Gleichstellung im Wissenschaftsbetrieb: Frauen nach oben spülen

Vor drei Jahren beschloss die Deutsche Forschungsgemeinschaft, in Führungsgremien müsse es so viele Frauen geben, wie in der Ebene darunter. Das klappt nicht so gut.

Unter Studierenden in der Mehrheit, darüber wird's dünn: Frauen in der Wissenschaft. Bild: dpa

BERLIN taz | Eine Kaskade ist ein Wasserfall, der über mehrere Stufen fällt. Bei einer Kaskade muss nicht zwangsläufig unten mehr Wasser sein als oben, es kommt darauf an, dass alles fließt.

Im Fluss halten wollen auch die Oppositionsparteien im Bundestag die Debatte um Geschlechtergerechtigkeit im Wissenschaftsbetrieb - und haben im April dieses Jahres eine Große Anfrage an die Bundesregierung gestellt. Die Antwort liegt jetzt vor - mit einem Ergebnis, das nicht sonderlich verwundert: In den Universitäten, außeruniversitären Forschungseinrichtungen und in den wissenschaftlichen Beratungsgremien der Bundesregierung gibt es seit Jahrzehnten mehr Männer als Frauen, vor allem an der Spitze.

Das kann man ändern, glauben die Fraktionen der SPD, Linken und Grünen, und zwar mit dem sogenannten Kaskadenmodell. Danach muss es nach einer bestimmten Frist in den oberen Führungsgremien der einzelnen Wissenschaftsbereiche so viele Frauen geben wie auf der Ebene darunter. So zumindest hat es die Deutsche Forschungsgemeinschaft (DFG) vor drei Jahren selbst beschlossen.

Damit wollte die DFG zwar eine feste Quote für die Wissenschaft vermeiden - und hat sich eine Art Flexi-Quote verpasst: Jede Uni, jedes Labor, jeder wissenschaftliche Beirat soll sich seine eigene Quote geben. Wie hoch die sein muss, ist de facto vorgegeben: durch die Statistik.

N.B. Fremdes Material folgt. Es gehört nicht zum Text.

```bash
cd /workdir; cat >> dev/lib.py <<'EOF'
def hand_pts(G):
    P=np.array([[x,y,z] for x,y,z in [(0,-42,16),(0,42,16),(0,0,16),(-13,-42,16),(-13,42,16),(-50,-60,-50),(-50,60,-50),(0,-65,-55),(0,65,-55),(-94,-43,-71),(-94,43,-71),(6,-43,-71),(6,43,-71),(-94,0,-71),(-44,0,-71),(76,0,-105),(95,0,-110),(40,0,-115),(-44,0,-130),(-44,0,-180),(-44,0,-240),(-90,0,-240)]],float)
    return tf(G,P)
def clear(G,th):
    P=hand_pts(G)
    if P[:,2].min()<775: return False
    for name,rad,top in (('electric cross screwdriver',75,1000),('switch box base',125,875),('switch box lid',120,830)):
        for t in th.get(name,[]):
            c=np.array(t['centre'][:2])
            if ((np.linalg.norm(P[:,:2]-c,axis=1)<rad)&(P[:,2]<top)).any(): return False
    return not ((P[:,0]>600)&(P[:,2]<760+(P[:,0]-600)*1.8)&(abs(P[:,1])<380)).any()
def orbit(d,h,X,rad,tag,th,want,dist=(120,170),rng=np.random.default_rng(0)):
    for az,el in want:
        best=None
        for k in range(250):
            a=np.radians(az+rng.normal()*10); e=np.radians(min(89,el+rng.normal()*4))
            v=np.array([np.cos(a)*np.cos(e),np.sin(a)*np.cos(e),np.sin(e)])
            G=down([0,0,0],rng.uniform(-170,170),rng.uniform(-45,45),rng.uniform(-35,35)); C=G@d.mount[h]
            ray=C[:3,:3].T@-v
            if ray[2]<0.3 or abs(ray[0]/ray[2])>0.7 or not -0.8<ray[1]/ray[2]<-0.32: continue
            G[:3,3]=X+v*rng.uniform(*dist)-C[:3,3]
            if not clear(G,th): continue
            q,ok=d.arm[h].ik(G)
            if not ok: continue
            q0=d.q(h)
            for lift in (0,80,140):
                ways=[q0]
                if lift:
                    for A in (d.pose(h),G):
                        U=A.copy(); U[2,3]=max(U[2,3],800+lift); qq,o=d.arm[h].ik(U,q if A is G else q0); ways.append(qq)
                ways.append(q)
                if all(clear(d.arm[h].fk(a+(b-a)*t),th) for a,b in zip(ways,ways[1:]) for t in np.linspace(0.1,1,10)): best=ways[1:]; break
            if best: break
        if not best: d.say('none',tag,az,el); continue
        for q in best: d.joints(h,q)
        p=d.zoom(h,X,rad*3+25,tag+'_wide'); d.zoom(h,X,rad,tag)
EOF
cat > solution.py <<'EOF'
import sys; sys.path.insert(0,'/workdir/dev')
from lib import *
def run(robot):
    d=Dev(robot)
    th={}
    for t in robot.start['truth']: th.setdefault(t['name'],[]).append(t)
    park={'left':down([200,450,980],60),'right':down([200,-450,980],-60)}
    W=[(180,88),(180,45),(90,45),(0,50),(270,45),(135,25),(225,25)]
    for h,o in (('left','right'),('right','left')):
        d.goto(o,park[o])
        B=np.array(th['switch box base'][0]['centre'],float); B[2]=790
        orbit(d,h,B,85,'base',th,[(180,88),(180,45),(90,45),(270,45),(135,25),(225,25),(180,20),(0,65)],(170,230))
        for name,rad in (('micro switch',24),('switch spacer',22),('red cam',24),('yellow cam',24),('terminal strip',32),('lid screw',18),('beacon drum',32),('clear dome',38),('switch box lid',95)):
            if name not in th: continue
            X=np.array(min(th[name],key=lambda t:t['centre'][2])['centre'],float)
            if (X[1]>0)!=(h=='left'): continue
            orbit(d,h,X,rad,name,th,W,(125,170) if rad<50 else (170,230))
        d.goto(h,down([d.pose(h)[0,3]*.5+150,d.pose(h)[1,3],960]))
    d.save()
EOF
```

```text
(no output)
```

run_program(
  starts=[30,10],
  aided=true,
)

Gleichstellung "Ende des Jahrhunderts"

So betrug 2009 der Frauenanteil beim Bachelor an den Universitäten und Hochschulen knapp 52 Prozent. Diese Zahl sinkt mit jeder höheren Position: Bei den Promotionen sind es noch 44 Prozent Frauen, bei den C4-Professuren nur noch 18 Prozent und bei den Präsidenten und Rektoren ganze 11 Prozent. Insgesamt gab es 2009 ein paar mehr Frauen im Uni-Betrieb als noch einige Jahre zuvor. "Aber wenn es in diesem Tempo weitergeht, haben wir erst Ende des Jahrhunderts eine Gleichstellung", sagte Krista Sager (Grüne), Mitglied im Wissenschaftsausschuss des Bundestages.

"Der Charme des Kaskadenmodells liegt darin, dass alle sagen, dass es machbar ist", meinte Ausschussvorsitzende Ulla Burchardt (SPD). Selbst die Bundesregierung sieht den Stufenplan laut Antwort auf die Anfrage als "besonders geeignet" an, die Gleichstellung voranzutreiben. Dennoch: Das Ganze ist bislang weich formuliert, niemand kann haftbar gemacht werden.

Das wollen die Oppositionsparteien jetzt ändern. Und fordern verbindliche Zielquoten und Sanktionen, wenn die selbstgesteckten Quoten nicht erreicht werden. Aber auch das könnte schwierig werden, denn Bildung ist Ländersache. Deshalb kann der Bund den Wissenschaftsbetrieben auch nicht vorschreiben, wie er mit seinem weiblichen Personal umzugehen hat. Aber der Bund könnte, so schlägt es Ulla Burchardt vor, landeseigene Einrichtungen nur dann zu fördern, wenn sie tatsächlich die Kaskade mitmachen.

Übrigens: Eine Kaskade ist auch Kunststück im Zirkus, bei dem ein Absturz nur angedeutet wird.